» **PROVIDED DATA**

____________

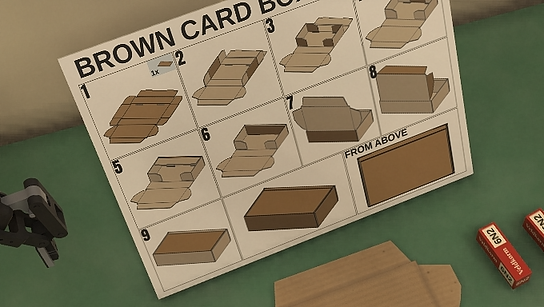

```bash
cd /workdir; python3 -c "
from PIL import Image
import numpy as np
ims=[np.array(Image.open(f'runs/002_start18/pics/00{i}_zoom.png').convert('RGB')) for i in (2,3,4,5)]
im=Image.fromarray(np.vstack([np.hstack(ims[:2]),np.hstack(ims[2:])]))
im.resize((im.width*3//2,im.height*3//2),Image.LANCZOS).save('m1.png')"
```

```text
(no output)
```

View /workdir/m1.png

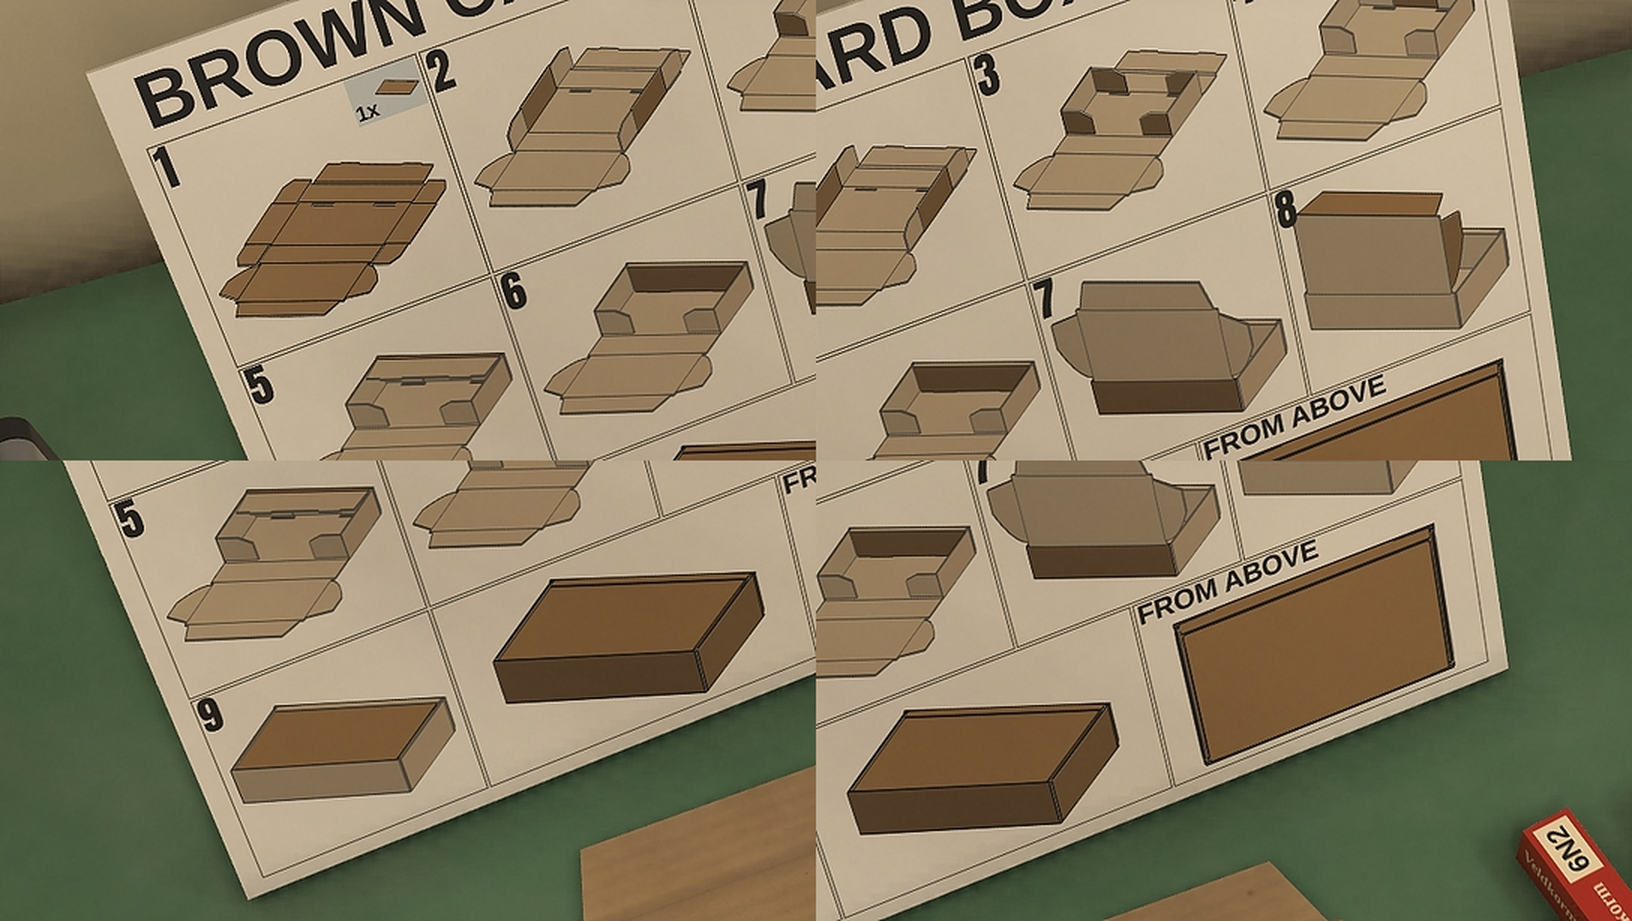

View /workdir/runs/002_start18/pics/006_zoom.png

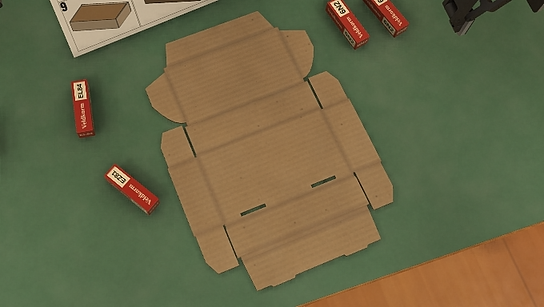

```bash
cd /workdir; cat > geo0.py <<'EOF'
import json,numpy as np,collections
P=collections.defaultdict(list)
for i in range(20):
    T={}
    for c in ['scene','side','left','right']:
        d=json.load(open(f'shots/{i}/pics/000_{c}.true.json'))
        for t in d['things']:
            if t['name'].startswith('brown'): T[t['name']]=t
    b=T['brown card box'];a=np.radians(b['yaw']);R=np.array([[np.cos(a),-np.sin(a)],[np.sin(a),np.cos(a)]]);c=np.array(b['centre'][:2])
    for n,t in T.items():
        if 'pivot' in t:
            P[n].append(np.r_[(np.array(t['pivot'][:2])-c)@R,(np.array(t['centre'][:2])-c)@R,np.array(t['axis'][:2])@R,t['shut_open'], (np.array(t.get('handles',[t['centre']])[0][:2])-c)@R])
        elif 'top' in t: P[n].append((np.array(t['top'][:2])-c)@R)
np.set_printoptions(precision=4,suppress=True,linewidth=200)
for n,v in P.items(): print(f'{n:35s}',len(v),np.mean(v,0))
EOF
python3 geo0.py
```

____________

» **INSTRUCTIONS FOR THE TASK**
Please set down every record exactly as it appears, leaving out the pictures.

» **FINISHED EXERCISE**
```bash
cd /workdir; python3 -c "
from PIL import Image
import numpy as np
ims=[np.array(Image.open(f'runs/002_start18/pics/00{i}_zoom.png').convert('RGB')) for i in (2,3,4,5)]
im=Image.fromarray(np.vstack([np.hstack(ims[:2]),np.hstack(ims[2:])]))
im.resize((im.width*3//2,im.height*3//2),Image.LANCZOS).save('m1.png')"
```

```text
(no output)
```

View /workdir/m1.png


View /workdir/runs/002_start18/pics/006_zoom.png


```bash
cd /workdir; cat > geo0.py <<'EOF'
import json,numpy as np,collections
P=collections.defaultdict(list)
for i in range(20):
    T={}
    for c in ['scene','side','left','right']:
        d=json.load(open(f'shots/{i}/pics/000_{c}.true.json'))
        for t in d['things']:
            if t['name'].startswith('brown'): T[t['name']]=t
    b=T['brown card box'];a=np.radians(b['yaw']);R=np.array([[np.cos(a),-np.sin(a)],[np.sin(a),np.cos(a)]]);c=np.array(b['centre'][:2])
    for n,t in T.items():
        if 'pivot' in t:
            P[n].append(np.r_[(np.array(t['pivot'][:2])-c)@R,(np.array(t['centre'][:2])-c)@R,np.array(t['axis'][:2])@R,t['shut_open'], (np.array(t.get('handles',[t['centre']])[0][:2])-c)@R])
        elif 'top' in t: P[n].append((np.array(t['top'][:2])-c)@R)
np.set_printoptions(precision=4,suppress=True,linewidth=200)
for n,v in P.items(): print(f'{n:35s}',len(v),np.mean(v,0))
EOF
python3 geo0.py
```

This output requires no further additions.